Miami-Dade school leaders reaffirmed their support for undocumented students Wednesday, joining a growing number of school districts nationwide that have publicly designated schools a safe zone in the face of more aggressive immigration enforcement policies under the Trump administration.
The Miami-Dade County School Board voted to review current laws and district policies to determine what else the district can do to protect undocumented immigrant students.
The intent, said school board member Lubby Navarro, who sponsored the item, is “to ensure that our schools are safe havens for all students and that this message resonates throughout entire communities, our neighborhoods, our barrios, so that everyone knows that our schools are safe for our children and our families.”

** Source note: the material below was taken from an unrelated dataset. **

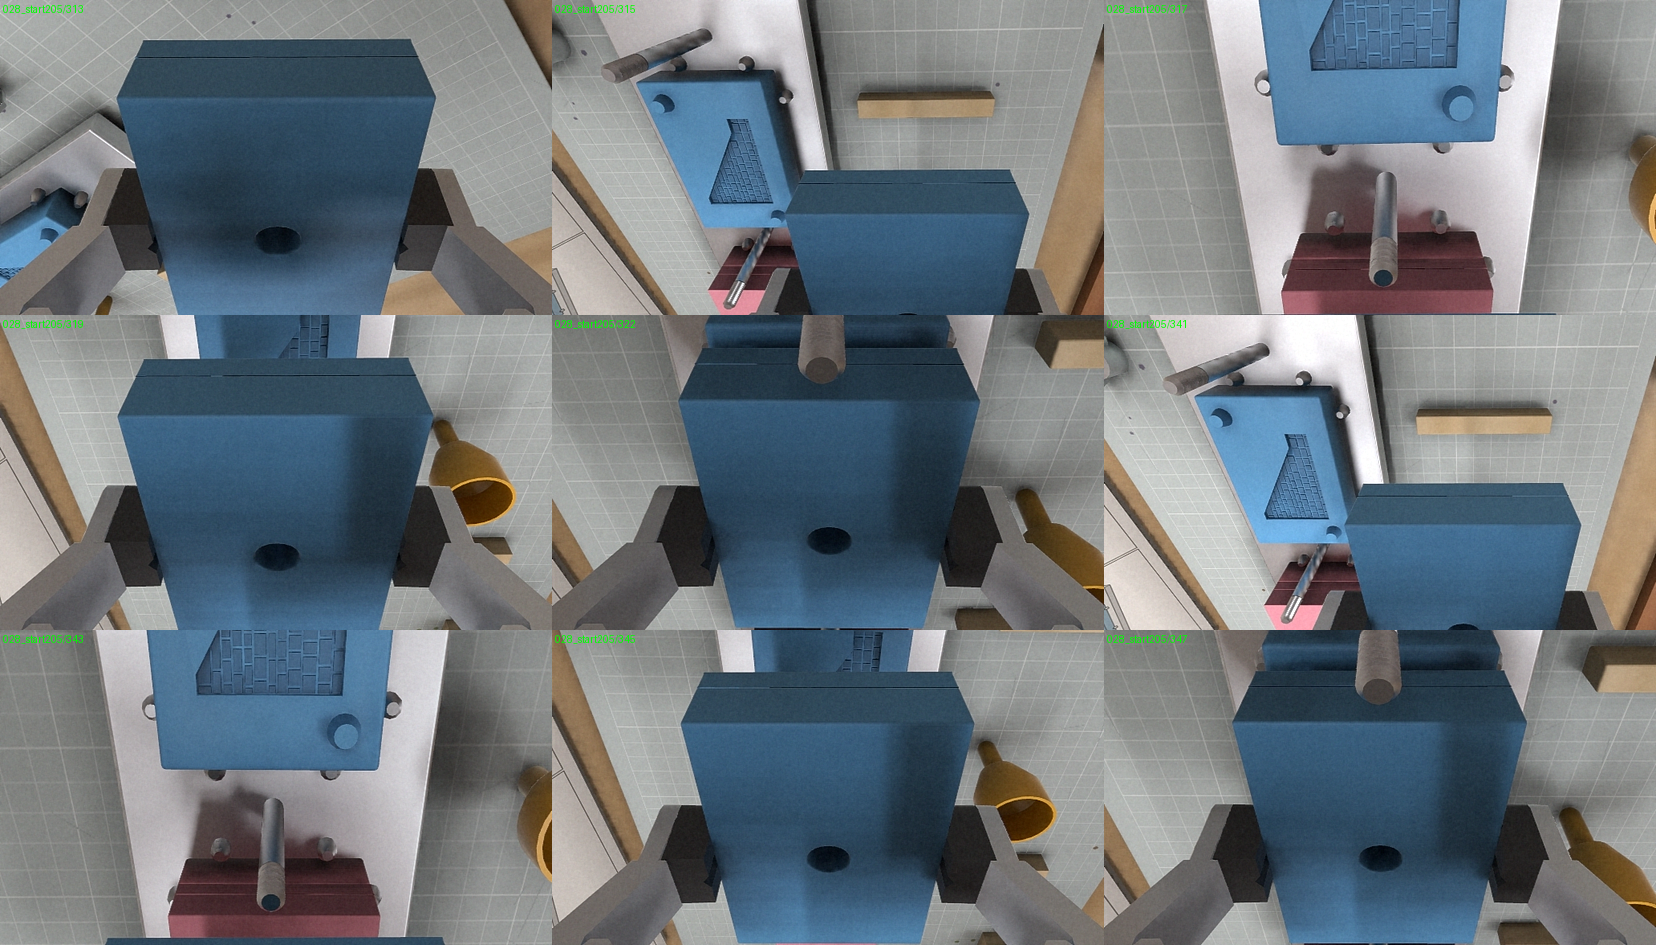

The school district already prohibits Immigration and Customs Enforcement agents from setting foot on school property or coming to education-related events without an order from a judge. ICE also discourages its agents from carrying out immigration enforcement at schools and other “sensitive locations” like hospitals and churches, Nestor Yglesias, a spokesman for the agency, said in a statement. ICE’s policy states that enforcement at these locations should be avoided except in extreme circumstances or with the approval of a high-level official.
At least a dozen residents and activists spoke in favor of the board item, including 10-year-old Jasmine Lopez, a student at Arcola Lake Elementary whose father is an undocumented immigrant and whose mother is a so-called Dreamer, an immigrant who arrived as a child and has been granted temporary immigration relief.